June 28, 2011
A Brief History of the Corporation: 1600 to 2100
Venkatesh Rao in Ribbon Farm:
On 8 June, a Scottish banker named Alexander Fordyce shorted the collapsing Company’s shares in the London markets. But a momentary bounce-back in the stock ruined his plans, and he skipped town leaving £550,000 in debt. Much of this was owed to the Ayr Bank, which imploded. In less than three weeks, another 30 banks collapsed across Europe, bringing trade to a standstill. On July 15, the directors of the Company applied to the Bank of England for a £400,000 loan. Two weeks later, they wanted another £300,000. By August, the directors wanted a £1 million bailout. The news began leaking out and seemingly contrite executives, running from angry shareholders, faced furious Parliament members. By January, the terms of a comprehensive bailout were worked out, and the British government inserted its czars into the Company’s management to ensure compliance with its terms.
If this sounds eerily familiar, it shouldn’t. The year was 1772, exactly 239 years ago today, the apogee of power for the corporation as a business construct. The company was the British East India company (EIC). The bubble that burst was the East India Bubble. Between the founding of the EIC in 1600 and the post-subprime world of 2011, the idea of the corporation was born, matured, over-extended, reined-in, refined, patched, updated, over-extended again, propped-up and finally widely declared to be obsolete. Between 2011 and 2100, it will decline — hopefully gracefully — into a well-behaved retiree on the economic scene.
More here.
Posted by S. Abbas Raza at 08:03 AM | Permalink






















Comments
In the U.S. there is a lot of revisionist history concerning corporations, because they were initially strongly disfavored here.

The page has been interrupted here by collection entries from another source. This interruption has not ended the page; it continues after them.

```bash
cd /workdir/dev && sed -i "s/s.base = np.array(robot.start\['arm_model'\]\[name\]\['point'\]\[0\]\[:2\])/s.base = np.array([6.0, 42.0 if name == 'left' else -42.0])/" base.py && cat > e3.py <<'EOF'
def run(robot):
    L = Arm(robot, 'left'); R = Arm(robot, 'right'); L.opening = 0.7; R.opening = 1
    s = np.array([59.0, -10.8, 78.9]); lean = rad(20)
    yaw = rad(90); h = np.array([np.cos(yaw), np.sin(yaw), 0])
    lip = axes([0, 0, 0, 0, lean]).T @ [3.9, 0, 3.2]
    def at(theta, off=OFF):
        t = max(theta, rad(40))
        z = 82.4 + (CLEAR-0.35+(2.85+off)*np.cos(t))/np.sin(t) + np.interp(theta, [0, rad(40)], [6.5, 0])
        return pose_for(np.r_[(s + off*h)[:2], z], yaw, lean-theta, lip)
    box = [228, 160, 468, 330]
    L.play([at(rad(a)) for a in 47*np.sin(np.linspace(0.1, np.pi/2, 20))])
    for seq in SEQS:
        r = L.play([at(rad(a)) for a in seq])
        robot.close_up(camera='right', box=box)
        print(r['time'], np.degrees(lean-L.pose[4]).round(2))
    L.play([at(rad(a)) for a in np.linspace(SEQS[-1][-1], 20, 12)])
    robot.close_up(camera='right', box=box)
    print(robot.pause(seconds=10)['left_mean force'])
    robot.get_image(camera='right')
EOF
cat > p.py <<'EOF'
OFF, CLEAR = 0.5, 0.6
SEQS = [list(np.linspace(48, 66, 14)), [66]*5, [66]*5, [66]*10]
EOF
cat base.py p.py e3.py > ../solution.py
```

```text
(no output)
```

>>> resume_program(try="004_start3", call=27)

Posted by: Dredd | Jun 28, 2011 10:48:47 AM
"I am not sure who first came up with the term Peak Attention, but the analogy to Peak Oil is surprisingly precise."
Wow, pretty amazing article.
Posted by: Mal | Jun 28, 2011 11:09:28 AM
I have an unpleasant thought that informative articles like this cause the advent of Peak Boredom in this miseducated populace.
Thanks for all you do to keep us informed.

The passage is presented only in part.